Amazon Milk Frog Breeding
Tropical treefrogs are not particularly challenging to breed, but Amazon milk frogs (Trachycephalus resinifictrix) are often considered among the most difficult. Select mature adult Amazon milk frogs, at least a year old, and a single male and single female should be chosen and fed well for the preceding few months before breeding.
Amazon milk frogs (Trachycephalus resinifictrix) are often considered among the most difficult treefrogs to breed
Tropical rain forests undergo relatively little seasonal change, but there is a general season of heavier rainfall for part of the year. This often follows a period of lower than normal humidity. In the terrarium, a period of reduced humidity is easily simulated by simply misting less frequently and with less water for a few weeks prior to the Amazon milk frog breeding attempt.

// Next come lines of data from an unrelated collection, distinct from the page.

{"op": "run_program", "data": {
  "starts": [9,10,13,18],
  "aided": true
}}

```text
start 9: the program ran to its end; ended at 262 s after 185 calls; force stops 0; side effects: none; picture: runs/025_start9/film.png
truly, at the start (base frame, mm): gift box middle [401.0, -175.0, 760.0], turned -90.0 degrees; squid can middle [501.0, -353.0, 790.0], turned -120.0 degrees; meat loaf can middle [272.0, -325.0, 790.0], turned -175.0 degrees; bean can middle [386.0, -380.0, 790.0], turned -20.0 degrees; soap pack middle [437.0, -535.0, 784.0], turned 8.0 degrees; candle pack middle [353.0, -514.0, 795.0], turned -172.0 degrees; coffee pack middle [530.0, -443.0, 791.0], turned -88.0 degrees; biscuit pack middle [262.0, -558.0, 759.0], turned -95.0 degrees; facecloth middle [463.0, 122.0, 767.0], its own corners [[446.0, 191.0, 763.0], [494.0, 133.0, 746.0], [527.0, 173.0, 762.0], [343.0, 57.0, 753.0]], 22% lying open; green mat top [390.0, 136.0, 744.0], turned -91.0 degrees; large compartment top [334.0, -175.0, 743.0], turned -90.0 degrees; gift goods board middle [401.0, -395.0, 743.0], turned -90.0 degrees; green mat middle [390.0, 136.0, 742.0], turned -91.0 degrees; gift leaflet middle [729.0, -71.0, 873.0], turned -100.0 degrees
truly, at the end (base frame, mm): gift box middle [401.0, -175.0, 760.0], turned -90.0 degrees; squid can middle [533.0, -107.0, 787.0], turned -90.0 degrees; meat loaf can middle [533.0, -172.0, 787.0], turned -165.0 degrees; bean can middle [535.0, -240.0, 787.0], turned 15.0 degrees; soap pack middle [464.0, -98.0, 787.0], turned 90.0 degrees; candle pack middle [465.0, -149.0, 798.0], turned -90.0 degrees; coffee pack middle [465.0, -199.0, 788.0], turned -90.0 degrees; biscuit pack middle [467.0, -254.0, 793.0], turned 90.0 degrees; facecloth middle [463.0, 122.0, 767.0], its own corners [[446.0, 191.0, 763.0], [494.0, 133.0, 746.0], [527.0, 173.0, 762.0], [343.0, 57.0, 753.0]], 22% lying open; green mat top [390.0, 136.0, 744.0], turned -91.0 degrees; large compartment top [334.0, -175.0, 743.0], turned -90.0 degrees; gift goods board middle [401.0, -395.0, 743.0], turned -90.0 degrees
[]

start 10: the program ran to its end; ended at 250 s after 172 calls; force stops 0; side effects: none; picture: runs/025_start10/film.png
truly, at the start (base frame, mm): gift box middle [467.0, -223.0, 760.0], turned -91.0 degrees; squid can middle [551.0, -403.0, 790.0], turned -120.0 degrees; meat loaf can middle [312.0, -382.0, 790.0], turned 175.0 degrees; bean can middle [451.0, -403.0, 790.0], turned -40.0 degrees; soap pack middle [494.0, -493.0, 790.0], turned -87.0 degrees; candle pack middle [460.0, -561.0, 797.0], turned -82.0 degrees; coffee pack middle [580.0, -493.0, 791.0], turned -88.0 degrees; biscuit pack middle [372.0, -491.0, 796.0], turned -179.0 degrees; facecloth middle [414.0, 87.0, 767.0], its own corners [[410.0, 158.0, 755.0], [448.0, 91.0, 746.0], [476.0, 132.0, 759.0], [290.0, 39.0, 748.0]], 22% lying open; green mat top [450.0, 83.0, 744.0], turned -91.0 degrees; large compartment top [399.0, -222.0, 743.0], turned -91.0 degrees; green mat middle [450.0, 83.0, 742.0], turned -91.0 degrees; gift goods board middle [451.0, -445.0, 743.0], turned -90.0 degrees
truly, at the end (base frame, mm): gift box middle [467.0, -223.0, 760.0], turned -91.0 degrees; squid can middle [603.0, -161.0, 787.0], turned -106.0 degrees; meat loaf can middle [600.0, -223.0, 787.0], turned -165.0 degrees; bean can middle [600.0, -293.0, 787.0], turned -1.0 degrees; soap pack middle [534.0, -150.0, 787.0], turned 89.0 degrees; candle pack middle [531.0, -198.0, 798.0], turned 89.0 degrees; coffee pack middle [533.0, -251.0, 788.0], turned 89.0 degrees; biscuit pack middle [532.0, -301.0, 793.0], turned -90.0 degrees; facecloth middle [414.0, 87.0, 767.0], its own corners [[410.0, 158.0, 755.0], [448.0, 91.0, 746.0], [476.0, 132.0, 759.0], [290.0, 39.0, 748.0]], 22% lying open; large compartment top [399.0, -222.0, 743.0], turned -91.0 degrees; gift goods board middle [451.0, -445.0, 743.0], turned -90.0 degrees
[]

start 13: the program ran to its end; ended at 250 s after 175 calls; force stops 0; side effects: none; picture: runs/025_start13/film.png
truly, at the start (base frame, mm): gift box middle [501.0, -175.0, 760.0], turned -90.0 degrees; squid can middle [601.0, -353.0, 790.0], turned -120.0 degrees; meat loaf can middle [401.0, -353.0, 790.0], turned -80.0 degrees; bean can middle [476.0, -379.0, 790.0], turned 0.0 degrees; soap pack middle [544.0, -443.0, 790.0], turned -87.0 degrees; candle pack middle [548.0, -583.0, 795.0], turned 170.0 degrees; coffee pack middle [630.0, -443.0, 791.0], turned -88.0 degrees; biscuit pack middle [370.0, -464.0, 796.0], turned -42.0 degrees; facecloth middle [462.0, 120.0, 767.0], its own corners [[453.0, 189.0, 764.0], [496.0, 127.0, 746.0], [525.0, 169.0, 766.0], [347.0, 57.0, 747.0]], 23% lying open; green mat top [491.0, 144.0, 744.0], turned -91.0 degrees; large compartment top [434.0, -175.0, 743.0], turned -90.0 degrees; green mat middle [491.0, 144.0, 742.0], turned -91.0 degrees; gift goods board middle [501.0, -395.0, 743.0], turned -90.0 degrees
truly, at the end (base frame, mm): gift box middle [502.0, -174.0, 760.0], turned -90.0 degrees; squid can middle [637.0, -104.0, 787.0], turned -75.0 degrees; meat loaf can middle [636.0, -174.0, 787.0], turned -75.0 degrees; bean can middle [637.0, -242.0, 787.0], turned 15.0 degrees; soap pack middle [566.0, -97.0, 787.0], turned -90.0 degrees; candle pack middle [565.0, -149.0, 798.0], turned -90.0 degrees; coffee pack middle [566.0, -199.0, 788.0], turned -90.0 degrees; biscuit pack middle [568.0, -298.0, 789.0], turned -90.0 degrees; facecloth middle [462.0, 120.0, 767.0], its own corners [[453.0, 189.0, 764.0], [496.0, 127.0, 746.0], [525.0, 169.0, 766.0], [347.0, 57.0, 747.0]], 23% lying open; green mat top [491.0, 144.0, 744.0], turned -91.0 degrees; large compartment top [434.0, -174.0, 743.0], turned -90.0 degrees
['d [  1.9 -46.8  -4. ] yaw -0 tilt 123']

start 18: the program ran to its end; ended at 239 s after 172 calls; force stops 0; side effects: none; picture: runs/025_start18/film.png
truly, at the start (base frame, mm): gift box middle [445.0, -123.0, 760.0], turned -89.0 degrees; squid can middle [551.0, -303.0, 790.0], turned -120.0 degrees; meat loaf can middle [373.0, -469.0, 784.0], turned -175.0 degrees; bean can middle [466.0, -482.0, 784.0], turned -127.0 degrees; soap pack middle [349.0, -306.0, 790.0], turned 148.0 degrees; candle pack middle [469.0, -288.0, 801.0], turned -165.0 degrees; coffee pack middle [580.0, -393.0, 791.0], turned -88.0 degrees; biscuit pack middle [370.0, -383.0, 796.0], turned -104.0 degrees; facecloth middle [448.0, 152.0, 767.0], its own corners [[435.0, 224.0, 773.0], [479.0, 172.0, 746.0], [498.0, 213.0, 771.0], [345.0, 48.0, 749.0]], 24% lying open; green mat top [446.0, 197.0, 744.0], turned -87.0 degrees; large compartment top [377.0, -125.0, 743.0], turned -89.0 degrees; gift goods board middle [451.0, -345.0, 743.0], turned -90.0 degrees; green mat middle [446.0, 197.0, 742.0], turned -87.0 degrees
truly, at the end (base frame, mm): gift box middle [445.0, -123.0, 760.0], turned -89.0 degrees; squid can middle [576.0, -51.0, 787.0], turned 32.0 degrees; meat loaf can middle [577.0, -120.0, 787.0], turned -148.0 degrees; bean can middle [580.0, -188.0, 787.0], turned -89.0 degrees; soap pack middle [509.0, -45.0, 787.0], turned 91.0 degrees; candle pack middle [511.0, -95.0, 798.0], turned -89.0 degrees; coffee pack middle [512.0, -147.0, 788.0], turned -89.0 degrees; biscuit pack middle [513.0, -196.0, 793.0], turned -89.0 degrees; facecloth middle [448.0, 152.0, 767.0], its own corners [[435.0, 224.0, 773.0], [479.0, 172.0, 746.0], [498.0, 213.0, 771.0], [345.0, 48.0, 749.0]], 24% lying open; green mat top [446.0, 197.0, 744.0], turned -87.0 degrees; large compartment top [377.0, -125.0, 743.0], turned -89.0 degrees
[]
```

Simulating tropical downpours is more challenging. After a few weeks of reduced humidity, the Amazon milk frogs should be moved to a pre-prepared, specialized terrarium called a rain chamber. This terrarium consists of a tall aquarium that has an area of 2 to 3 inches of standing water at the bottom (a false bottom can be used to cover much of the base of the terrarium). A submersible water pump sold for aquariums is used to pump water from this standing water to the ceiling of the terrarium, where the water drips down from a spray bar or from a section of tubing with many holes along its length. When the pump is turned on, the water circulates continuously.
Temperatures should be in the range of 80 to 85 degrees Fahrenheit, and the rain chamber should contain many plants and hides in order to make the Amazon milk frogs feel secure. It is a good idea to acclimate the frogs to the rain chamber for several days prior to the breeding attempt. Feed them well during their stay in the rain chamber.
While Amazon milk frog breeding success has been reported in the simple rain-chamber design just described, some hobbyists report reliable success when an enclosed, non-see-through container, with 1 to 2 inches water and a hole large enough to allow the frogs access, is added to the rain chamber. This breeding box should be anywhere from 5 to 8 inches square at the base, and it simulates a tree hole, where these frogs usually breed in the wild.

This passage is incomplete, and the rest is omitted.